These goals for exposure and distribution apply equally to senders, receivers, and path elements. Going forward, new standards work in the IETF needs to focus on addressing this gap by providing better alternatives and mechanisms for building functions that require some collaboration between endpoints and path elements. We can establish some basic questions that any new network function should consider:

• Which entities must consent to the information exchange?
• What is the minimum information each entity in this set needs?
• What is the effect that new signals should have?
• What is the minimum set of entities that need to be involved?
• What are the right mechanism and needed level of trust to convey this kind of information?

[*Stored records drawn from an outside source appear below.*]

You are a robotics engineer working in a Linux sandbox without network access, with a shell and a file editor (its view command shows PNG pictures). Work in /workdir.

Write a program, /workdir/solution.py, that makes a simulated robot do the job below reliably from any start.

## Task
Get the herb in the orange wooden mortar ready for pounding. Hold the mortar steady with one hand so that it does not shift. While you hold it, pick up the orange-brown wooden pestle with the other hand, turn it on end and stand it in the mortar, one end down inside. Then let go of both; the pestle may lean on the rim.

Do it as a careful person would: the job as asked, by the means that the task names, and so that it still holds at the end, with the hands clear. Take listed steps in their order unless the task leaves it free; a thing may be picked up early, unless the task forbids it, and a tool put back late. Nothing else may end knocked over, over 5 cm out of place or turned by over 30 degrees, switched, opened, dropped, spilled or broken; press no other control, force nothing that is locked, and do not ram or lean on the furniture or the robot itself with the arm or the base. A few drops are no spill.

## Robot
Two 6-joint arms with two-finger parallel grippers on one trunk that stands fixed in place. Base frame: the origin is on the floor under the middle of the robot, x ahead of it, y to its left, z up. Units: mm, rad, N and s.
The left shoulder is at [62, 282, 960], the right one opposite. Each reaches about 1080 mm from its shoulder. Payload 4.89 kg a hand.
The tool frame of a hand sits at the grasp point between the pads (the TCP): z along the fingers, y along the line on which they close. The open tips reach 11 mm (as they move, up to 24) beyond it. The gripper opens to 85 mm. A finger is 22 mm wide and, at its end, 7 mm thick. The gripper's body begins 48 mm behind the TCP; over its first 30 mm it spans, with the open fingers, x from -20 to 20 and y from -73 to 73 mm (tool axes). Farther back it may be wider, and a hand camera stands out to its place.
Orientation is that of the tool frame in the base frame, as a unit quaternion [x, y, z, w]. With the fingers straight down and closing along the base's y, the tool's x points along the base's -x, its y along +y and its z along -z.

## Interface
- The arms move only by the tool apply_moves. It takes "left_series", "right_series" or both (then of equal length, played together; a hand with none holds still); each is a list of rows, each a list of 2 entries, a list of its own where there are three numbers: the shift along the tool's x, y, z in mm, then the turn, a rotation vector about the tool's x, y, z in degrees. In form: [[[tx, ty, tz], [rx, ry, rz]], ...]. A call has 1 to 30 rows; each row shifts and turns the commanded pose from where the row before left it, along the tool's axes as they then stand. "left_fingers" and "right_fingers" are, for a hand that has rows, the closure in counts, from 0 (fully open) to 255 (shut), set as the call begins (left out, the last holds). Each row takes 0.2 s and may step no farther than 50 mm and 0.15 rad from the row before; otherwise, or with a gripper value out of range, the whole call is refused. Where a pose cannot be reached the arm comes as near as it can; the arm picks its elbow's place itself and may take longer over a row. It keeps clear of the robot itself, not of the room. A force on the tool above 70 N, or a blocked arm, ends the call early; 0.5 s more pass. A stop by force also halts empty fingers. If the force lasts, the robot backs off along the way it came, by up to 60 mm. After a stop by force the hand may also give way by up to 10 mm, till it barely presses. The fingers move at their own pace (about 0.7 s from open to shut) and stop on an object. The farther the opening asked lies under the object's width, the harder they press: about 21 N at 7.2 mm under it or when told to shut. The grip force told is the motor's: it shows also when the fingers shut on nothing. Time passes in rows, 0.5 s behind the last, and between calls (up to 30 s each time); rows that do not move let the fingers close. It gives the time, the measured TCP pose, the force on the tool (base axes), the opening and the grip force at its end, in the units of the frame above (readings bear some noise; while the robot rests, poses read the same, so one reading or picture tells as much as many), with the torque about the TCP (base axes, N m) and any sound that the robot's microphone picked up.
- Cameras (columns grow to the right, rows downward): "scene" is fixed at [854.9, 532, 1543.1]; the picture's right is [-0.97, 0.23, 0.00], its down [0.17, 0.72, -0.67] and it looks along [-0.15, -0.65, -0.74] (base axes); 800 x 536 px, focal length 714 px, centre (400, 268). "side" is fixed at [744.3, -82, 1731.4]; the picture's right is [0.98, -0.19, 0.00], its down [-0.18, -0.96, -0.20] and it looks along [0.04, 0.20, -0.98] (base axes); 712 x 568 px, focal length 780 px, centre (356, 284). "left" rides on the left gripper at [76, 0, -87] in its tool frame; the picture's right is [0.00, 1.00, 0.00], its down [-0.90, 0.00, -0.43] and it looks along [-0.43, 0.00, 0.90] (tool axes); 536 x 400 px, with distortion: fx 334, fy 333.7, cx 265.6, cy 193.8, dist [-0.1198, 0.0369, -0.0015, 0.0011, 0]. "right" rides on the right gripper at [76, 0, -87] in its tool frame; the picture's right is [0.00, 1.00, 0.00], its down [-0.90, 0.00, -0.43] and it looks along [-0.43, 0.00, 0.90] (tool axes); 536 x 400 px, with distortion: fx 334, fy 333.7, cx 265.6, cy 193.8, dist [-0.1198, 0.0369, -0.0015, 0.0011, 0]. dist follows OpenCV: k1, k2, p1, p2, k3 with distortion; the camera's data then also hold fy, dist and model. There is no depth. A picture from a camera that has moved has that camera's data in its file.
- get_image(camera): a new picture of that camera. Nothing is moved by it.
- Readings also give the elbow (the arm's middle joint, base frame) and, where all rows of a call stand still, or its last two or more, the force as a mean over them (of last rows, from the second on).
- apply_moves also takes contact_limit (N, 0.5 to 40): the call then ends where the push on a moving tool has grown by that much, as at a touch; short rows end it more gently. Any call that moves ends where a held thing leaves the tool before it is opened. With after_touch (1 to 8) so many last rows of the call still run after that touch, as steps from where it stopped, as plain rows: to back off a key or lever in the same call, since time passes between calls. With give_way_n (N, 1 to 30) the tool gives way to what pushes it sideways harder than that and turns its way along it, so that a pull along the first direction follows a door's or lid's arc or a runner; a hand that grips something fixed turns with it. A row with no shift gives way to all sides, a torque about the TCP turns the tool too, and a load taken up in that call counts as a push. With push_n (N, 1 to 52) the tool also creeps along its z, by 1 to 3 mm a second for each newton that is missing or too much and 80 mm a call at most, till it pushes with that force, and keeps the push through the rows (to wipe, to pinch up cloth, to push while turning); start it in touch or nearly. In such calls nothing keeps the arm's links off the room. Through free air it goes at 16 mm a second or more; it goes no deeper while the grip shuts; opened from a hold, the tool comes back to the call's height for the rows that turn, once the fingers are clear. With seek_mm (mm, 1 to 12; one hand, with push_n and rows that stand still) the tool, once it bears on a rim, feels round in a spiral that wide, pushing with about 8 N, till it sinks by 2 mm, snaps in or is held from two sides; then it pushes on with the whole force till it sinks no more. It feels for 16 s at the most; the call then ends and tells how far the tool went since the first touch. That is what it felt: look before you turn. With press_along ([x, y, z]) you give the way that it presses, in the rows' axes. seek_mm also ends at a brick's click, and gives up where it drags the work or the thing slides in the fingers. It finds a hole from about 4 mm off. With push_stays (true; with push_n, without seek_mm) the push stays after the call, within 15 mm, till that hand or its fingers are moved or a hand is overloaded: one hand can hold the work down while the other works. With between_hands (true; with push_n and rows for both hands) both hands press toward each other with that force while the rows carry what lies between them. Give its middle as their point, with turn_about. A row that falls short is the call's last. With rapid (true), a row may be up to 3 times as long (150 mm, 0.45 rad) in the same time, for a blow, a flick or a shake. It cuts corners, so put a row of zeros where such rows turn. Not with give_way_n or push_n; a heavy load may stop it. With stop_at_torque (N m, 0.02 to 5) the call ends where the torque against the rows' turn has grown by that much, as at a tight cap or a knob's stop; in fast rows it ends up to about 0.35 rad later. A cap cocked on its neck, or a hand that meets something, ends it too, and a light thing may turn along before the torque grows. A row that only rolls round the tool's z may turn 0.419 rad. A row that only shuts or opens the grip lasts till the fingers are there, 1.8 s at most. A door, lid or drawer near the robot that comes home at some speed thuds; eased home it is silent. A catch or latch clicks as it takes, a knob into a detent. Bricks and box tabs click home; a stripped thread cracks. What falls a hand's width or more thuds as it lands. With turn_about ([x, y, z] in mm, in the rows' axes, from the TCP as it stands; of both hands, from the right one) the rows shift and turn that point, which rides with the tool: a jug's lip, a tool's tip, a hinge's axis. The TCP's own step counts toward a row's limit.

If we look at ways network functions are achieved today, we find that many, if not most of them, fall short of the standard set up by the questions above. Too often, they send unnecessary information, fail to limit the scope of distribution, or fail to provide any negotiation or consent. Designing explicit signals between applications and network elements, and ensuring that all information is appropriately protected, enables information exchange in both directions that is important for improving the quality of experience and network management. The clean separation provided by explicit signals is also more conducive to protocol evolvability. Beyond the recommendation in [RFC 8558], the IAB has provided further guidance on protocol design. Among other documents, [RFC 5218] provides general advice on incremental deployability based on an analysis of successes and failures, and [RFC 6709] discusses protocol extensibility. The Internet Technology Adoption and Transition (ITAT) workshop report [RFC 7305] is also a recommended reading on this same general topic. [RFC 9049], an IRTF document, provides a catalog of past issues to avoid and discusses incentives for adoption of path signals such as the need for outperforming end-to-end mechanisms or considering per-connection state. This document discusses different approaches for explicit collaboration and provides guidance on architectural principles to design new mechanisms. Section 2 discusses principles that good design can follow. This section also provides examples and explores the consequences of not following these principles in those examples. Section 3 points to topics that need to be looked at more carefully before any guidance can be given.

This section provides architecture-level principles for protocol designers and recommends models to apply for network collaboration and signaling. While [RFC 8558] focuses specifically on communication to "on-path elements", the principles described in this document apply potentially to:

• on-path signaling (in either direction) and
• signaling with other elements in the network that are not directly on-path but still influence end-to-end connections.

An example of on-path signaling is communication between an endpoint and a router on a network path. An example of signaling with another network element is communication between an endpoint and a network-assigned DNS server, firewall controller, or captive portal API server. Note that these communications are conceptually independent of the base flow, even if they share a packet; they are coming from and going to other parties, rather than creating a multiparty communication. Taken together, these principles focus on the inherent privacy and security concerns of sharing information between endpoints and network elements, emphasizing that careful scrutiny and a high bar of consent and trust need to be applied. Given the known threat of pervasive monitoring, the application of these principles is critical to ensuring that the use of path signals does not create a disproportionate opportunity for observers to extract new data from flows.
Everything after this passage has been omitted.